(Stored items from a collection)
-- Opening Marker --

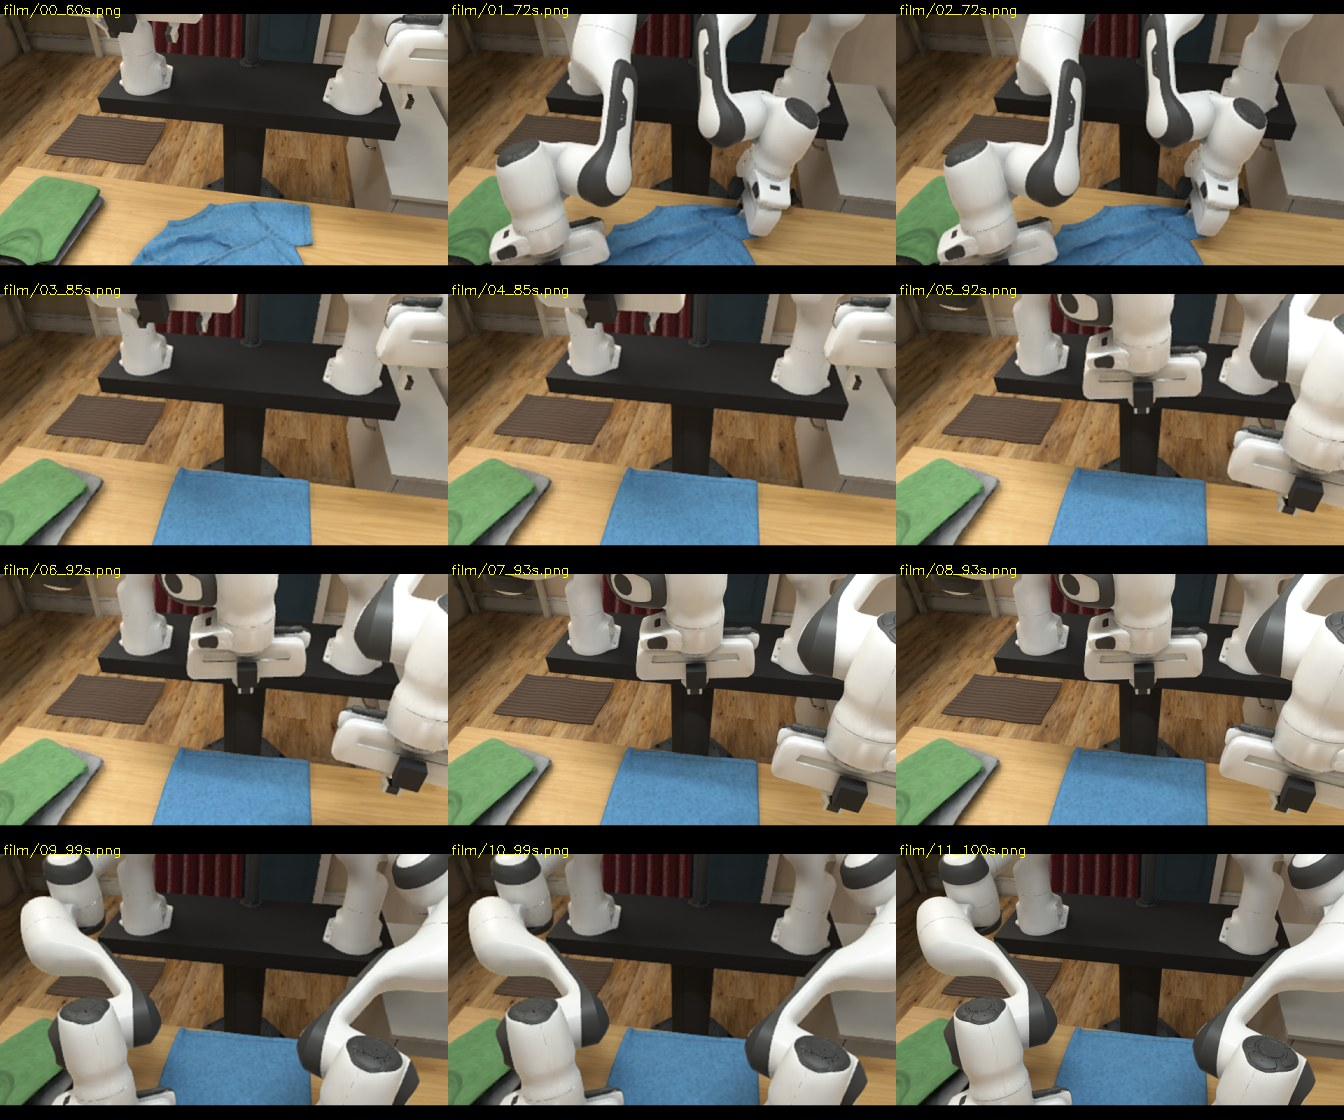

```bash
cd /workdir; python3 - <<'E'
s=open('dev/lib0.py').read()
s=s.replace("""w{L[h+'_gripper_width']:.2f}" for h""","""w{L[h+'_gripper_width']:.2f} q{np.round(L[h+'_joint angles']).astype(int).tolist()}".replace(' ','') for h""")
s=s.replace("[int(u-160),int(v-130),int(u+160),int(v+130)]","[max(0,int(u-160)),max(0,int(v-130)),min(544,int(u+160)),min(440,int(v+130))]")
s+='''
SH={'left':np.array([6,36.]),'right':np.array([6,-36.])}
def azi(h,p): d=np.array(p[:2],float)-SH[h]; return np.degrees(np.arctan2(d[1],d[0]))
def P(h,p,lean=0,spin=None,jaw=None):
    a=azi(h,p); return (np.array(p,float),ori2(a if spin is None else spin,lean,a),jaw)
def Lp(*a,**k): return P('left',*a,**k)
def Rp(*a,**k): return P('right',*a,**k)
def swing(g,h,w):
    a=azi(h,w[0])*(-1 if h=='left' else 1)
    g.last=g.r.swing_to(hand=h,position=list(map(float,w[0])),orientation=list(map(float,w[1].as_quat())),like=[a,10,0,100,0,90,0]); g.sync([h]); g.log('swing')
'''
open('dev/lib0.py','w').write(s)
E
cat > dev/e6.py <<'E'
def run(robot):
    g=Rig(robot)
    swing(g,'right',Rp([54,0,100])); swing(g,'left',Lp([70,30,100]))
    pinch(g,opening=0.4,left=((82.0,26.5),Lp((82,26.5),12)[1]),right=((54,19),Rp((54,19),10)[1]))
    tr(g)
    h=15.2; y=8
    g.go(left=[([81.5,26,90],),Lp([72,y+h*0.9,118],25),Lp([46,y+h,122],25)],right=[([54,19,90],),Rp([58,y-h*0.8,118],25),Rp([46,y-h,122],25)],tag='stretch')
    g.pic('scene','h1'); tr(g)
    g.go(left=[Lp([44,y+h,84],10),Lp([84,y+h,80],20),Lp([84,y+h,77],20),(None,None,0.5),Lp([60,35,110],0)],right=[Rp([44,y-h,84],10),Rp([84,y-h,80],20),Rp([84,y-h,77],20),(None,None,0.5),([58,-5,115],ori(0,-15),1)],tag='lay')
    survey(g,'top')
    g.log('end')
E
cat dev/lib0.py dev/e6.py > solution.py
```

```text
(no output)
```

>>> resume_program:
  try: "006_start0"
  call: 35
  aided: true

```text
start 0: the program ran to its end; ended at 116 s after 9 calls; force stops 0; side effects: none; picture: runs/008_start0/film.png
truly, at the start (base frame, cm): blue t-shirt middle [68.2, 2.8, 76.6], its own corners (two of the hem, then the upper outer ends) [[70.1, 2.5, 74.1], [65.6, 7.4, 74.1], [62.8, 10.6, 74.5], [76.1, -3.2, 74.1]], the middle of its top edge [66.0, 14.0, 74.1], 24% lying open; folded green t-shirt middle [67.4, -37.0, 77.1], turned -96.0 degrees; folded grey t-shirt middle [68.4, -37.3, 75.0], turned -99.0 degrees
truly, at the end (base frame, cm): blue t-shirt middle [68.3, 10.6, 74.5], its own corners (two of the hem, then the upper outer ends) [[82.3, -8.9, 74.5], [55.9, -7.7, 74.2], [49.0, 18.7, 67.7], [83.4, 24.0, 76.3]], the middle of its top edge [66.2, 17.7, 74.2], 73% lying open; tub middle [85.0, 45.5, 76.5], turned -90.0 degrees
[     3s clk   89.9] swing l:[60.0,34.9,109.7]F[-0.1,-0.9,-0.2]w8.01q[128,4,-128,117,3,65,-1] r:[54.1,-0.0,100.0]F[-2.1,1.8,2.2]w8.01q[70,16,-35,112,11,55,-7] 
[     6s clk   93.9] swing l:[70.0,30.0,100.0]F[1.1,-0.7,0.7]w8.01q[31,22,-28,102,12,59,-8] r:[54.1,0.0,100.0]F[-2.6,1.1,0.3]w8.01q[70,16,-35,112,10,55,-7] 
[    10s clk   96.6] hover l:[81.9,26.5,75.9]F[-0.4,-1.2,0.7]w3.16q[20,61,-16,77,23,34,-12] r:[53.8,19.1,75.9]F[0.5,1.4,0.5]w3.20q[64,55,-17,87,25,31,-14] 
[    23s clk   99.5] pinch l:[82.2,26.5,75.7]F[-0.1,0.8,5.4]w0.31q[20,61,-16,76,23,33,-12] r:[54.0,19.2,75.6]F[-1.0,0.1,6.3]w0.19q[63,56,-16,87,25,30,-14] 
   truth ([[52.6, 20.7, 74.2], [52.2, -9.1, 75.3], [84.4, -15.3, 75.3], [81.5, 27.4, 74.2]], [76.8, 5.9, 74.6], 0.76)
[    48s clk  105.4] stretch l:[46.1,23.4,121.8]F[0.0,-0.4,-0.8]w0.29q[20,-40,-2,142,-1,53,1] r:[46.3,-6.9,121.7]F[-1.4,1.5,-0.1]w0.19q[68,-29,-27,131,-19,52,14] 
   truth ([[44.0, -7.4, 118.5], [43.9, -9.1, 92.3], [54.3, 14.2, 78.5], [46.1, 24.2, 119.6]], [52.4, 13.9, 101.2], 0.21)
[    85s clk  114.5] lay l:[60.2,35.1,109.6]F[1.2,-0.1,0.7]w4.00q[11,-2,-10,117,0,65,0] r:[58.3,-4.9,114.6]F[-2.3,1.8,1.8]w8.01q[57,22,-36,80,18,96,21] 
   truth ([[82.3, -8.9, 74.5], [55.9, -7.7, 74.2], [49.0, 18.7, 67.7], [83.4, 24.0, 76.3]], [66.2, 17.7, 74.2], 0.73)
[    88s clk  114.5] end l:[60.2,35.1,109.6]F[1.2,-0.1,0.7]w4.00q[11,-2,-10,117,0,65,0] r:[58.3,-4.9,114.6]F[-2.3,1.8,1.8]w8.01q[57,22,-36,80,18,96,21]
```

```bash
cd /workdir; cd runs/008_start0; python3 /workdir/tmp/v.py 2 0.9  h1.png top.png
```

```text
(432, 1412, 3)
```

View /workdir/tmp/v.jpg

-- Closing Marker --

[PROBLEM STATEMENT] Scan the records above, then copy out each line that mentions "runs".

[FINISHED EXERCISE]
start 0: the program ran to its end; ended at 116 s after 9 calls; force stops 0; side effects: none; picture: runs/008_start0/film.png
cd /workdir; cd runs/008_start0; python3 /workdir/tmp/v.py 2 0.9  h1.png top.png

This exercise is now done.